I spent the 2014 independence referendum in London. Then, the message in England was “we love you Scotland, don’t go”. I lost count of the number of people who would say that they didn’t understand why Scotland would want to leave the Union. The situation is very different now. Brexiters see losing Scotland as a price worth paying; “f*ck off jocks” being their dominant view. Remainers now say “we understand why you want out, can we join you?” It is hard to imagine the 2014 coalition against Scottish independence happening again. 

This leaves the SNP with the problem of what to do. It has always had the unusual position – for an independence movement – of relying on the bigger nation to agree that Scotland can leave the Union, assuming the British can play fair. It is increasingly clear Boris Johnson isn’t going to.

Nicola Sturgeon is caught in a dual role. She is the leader of a rather dull, technocratic, slightly left-of-centre government, while also being the figurehead of a mass movement. Street protests were originally ignored by the SNP, but these have been getting bigger, with the last one held in Edinburgh attracting 200,000 people. An emergency march in Glasgow on 11 January will be a test of how big the movement really is. It is expected to be huge.

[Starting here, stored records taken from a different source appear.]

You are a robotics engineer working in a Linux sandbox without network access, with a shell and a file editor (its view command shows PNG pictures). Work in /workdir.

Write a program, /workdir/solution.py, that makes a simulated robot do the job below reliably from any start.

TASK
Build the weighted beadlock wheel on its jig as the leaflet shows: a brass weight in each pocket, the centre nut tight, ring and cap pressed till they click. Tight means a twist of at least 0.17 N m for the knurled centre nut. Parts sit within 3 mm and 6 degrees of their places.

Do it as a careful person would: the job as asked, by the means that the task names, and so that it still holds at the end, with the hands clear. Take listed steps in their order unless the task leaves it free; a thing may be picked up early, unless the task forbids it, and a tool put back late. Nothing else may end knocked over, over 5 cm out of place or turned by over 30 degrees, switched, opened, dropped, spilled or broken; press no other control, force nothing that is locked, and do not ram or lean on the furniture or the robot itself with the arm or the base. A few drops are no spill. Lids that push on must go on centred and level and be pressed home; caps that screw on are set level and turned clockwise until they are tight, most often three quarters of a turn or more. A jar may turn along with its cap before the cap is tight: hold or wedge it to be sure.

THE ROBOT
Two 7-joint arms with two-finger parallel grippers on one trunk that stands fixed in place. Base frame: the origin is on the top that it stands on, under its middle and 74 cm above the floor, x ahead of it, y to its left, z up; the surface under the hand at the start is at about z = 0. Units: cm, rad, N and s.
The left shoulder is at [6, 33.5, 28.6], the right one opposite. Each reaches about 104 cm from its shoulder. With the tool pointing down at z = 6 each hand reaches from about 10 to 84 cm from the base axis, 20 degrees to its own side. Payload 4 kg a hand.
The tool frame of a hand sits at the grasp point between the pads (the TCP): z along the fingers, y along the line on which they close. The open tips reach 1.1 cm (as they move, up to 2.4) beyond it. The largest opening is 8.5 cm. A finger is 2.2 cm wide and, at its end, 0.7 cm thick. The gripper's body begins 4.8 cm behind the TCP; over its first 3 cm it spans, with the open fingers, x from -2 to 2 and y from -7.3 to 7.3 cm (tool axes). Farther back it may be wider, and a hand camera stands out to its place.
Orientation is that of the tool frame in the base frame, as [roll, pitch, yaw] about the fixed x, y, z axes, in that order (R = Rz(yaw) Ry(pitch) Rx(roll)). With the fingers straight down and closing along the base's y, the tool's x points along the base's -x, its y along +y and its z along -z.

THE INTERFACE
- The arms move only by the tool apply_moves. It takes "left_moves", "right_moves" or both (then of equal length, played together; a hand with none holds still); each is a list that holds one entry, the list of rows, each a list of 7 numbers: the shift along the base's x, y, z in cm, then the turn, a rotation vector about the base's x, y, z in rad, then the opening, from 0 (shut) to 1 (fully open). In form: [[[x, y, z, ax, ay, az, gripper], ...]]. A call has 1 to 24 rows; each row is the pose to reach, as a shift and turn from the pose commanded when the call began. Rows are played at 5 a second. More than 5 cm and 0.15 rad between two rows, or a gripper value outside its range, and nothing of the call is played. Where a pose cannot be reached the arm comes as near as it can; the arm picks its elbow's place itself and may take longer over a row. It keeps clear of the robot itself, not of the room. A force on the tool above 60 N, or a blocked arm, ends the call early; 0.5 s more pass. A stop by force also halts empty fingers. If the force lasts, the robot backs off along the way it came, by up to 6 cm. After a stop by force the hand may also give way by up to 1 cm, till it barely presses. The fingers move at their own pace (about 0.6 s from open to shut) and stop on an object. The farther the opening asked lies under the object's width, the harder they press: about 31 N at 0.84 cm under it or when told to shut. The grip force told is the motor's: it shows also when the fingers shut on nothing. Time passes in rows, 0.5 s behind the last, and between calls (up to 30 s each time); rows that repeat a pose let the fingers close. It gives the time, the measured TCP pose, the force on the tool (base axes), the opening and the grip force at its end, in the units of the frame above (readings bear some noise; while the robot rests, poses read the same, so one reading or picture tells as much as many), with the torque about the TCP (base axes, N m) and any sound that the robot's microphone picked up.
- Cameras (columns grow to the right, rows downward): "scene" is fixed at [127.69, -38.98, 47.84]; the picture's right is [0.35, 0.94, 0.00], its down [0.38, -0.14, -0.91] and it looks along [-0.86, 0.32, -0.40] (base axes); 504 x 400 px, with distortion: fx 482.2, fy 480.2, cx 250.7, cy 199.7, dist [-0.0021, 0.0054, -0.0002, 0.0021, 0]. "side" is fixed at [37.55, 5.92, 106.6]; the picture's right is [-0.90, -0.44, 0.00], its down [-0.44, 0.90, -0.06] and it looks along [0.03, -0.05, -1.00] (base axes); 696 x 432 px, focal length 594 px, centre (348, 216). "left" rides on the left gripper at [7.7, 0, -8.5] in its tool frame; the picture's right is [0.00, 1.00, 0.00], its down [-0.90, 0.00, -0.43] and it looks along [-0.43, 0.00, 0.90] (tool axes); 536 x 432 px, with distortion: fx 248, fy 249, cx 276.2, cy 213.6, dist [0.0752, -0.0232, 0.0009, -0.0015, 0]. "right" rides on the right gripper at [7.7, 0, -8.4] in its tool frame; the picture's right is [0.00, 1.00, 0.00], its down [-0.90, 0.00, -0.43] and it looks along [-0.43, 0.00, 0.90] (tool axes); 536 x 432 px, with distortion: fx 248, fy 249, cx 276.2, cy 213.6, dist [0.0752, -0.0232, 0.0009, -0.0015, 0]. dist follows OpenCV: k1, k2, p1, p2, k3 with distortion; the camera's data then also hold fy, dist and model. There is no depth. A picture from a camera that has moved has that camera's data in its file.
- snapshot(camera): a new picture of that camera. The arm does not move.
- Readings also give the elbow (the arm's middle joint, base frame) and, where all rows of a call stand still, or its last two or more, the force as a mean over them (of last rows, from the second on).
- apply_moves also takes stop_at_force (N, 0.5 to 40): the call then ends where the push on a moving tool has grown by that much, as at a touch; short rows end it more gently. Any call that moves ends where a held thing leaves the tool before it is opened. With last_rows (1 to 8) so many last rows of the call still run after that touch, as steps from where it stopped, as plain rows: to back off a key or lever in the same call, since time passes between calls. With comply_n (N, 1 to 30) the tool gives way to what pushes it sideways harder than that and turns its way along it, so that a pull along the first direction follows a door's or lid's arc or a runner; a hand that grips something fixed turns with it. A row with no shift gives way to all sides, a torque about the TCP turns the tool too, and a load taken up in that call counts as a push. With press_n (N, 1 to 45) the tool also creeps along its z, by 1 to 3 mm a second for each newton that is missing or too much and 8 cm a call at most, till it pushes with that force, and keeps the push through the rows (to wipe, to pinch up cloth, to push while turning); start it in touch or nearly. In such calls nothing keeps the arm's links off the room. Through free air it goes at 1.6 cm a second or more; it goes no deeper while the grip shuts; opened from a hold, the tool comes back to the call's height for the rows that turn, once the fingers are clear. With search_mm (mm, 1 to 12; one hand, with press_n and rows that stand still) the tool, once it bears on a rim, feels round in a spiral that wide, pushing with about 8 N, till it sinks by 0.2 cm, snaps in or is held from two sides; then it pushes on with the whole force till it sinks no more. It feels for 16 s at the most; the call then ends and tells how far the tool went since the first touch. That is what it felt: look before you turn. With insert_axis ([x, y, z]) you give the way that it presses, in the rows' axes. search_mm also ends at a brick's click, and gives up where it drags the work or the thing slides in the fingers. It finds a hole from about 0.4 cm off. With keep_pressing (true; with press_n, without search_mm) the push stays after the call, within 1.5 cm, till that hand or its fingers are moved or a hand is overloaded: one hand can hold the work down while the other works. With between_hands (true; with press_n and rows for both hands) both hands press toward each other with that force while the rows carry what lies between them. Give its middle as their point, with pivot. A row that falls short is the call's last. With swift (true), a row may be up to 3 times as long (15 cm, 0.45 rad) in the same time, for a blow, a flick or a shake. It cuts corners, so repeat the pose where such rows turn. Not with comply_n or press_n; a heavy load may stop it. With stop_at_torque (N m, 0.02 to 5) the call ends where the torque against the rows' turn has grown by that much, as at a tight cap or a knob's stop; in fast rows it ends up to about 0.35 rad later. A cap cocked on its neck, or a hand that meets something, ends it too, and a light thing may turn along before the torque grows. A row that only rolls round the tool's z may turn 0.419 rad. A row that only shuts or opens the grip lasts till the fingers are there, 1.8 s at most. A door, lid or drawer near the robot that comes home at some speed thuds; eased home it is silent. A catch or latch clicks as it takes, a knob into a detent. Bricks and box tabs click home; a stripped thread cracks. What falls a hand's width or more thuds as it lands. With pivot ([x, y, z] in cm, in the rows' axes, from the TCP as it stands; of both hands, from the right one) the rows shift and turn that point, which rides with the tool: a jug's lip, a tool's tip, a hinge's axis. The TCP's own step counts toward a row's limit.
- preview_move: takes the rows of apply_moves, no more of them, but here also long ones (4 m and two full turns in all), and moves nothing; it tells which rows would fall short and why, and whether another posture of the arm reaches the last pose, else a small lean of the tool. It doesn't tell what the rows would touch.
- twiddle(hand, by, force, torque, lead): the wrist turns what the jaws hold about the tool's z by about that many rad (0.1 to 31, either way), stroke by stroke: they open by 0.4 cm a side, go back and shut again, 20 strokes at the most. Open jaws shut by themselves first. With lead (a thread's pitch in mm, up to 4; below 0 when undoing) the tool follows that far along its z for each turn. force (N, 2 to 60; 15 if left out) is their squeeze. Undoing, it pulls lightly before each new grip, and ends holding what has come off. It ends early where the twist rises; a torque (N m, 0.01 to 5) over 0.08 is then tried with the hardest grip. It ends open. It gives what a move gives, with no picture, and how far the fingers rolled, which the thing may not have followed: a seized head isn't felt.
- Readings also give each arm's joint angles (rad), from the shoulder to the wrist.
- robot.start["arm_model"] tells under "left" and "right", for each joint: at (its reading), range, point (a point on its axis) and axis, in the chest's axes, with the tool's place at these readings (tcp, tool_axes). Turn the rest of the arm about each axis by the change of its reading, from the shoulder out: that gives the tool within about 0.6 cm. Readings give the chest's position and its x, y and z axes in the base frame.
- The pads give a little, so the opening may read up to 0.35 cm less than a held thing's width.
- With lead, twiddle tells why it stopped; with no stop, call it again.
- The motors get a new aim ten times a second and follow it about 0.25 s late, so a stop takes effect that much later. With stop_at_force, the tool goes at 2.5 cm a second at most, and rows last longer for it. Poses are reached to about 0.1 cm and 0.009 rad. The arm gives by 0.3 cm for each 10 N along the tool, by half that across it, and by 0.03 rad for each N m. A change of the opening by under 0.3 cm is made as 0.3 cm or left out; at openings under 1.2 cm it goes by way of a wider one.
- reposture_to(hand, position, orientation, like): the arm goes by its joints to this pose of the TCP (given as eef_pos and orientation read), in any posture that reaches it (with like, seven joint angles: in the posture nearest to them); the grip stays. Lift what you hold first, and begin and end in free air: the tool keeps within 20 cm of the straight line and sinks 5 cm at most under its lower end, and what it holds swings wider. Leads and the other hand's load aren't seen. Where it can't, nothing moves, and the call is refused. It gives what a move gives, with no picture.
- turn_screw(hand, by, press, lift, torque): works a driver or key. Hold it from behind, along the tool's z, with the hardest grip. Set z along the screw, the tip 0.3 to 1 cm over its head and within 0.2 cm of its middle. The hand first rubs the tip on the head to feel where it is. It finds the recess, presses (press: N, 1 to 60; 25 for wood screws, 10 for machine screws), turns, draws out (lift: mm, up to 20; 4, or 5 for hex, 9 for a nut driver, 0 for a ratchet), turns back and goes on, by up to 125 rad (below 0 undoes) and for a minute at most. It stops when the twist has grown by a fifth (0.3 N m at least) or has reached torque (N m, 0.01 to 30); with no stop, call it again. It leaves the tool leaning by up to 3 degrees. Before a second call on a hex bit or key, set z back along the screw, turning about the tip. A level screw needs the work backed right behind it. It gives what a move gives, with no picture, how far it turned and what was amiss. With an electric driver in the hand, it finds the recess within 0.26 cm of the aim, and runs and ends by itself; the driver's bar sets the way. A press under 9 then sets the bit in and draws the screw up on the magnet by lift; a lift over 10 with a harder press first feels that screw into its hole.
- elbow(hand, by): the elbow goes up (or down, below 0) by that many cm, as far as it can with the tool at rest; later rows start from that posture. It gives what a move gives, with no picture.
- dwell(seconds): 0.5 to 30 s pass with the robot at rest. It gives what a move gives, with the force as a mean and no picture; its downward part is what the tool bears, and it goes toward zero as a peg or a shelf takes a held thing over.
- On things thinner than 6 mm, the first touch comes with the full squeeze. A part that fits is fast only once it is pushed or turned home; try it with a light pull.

Scotland is now between a rock and a hard place. There is always the possibility that a sullen acceptance could set it. But the other possibility, if the UK Government does not shift, is a nightmare like Catalonia, with police on the streets, a population in rebellion, and a civic nationalism changing quickly into something darker. 

Johnson may be riding high now, but the “Scottish question” is not likely to go away any time soon.